15:24 You are not reading a correct translation.
Inscrutable is more like it.
‘ā·qōḇ = Strong will actually support you, "deceitful, crooked" and when you hear these together, it sounds like "crooked" in the moral sense, but Brown-Driver-Briggs will give a range:
I. עָקֹב adjective
1 insidious, deceitful, Jeremiah 17:9 עָקֹב הַלֵּב מִכֹּל.
2 foot-tracked (denominative from I. עָקֵב) Hosea 6:8 גִּלְעָד קִרְיַת מֹּעֲלֵי אָוֶן עֲֹקֻבָּה מִדָּם.
II. עָקֹב adjective steep, hilly (see √; compare difficult mountain path, Qor 90:11 hill); — Isaiah 40:4 והיה הֶעָקֹב לְמִישׁוֺר let the steep ground (Chronicles) become a plain ("" הָֽרְכָסִים). compare Ecclus 6:20.
I would argue, they are the same adjective. It means sth that is easy to stumble on. Like what a sunken reef is for ships. I don't know why Hosea 6:8 says "foot-tracked" since the interlinear has "defiled" ...
The LXX has βαθεῖα ἡ καρδία παρά πάντα (the heart is deep beyond all things) and Vulgate Pravum est cor omnium, et inscrutabile : quis cognoscet illud? ...

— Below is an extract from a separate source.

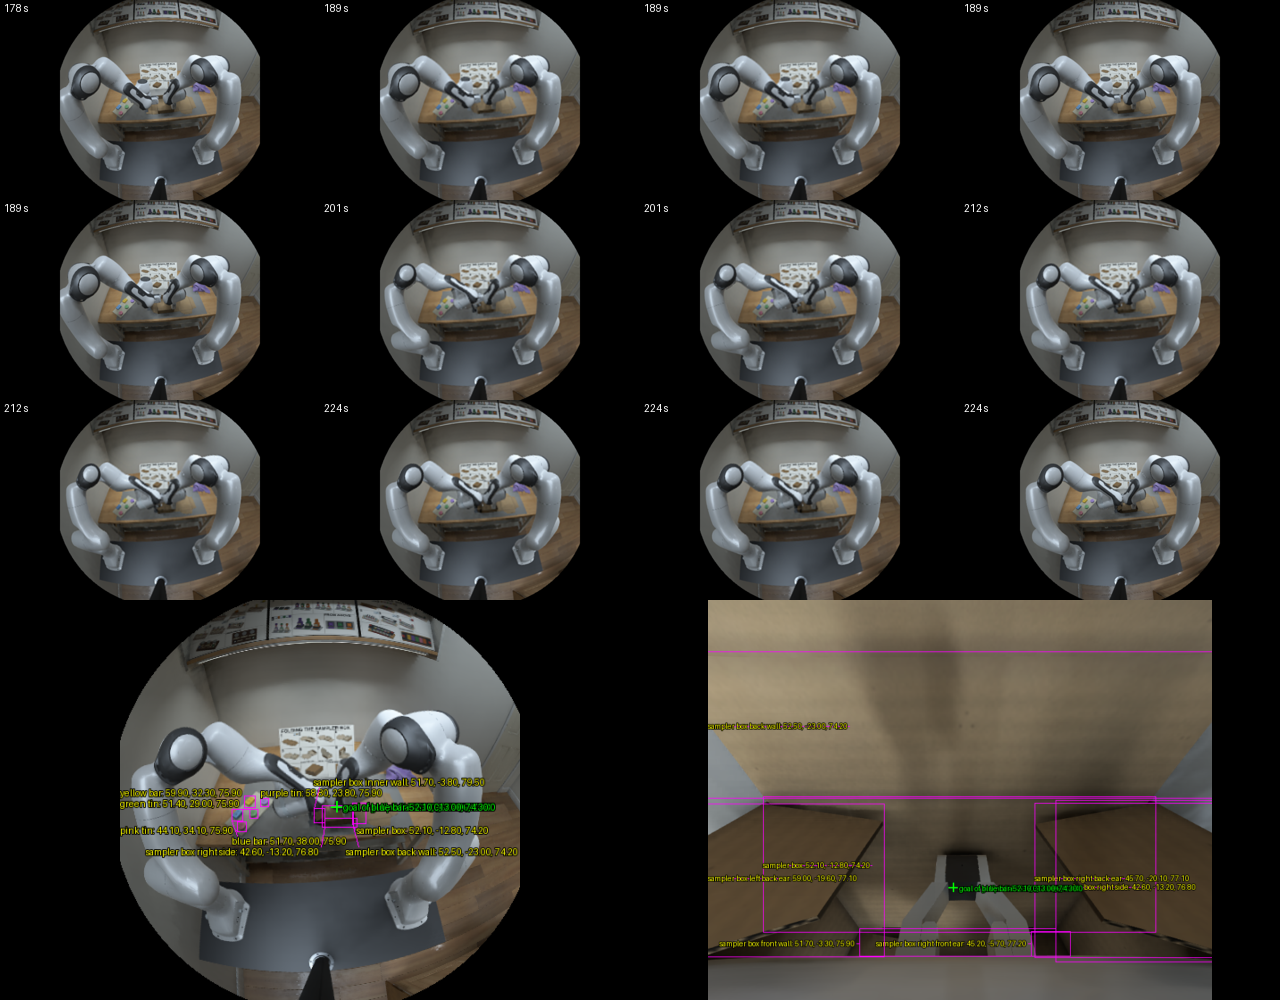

Actually, it seems you have some support in a purely moral reading of "pravum" but Gaffiot says "crooked, misshapen" if we summarise the meanings. In other words, the human heart is handicapped, like the hands and feet of someone born after the mother took Thalidomide.
For "desperately sick" the translation is better than KJV ... 605. anash, to be weak, sick, frail, incurable.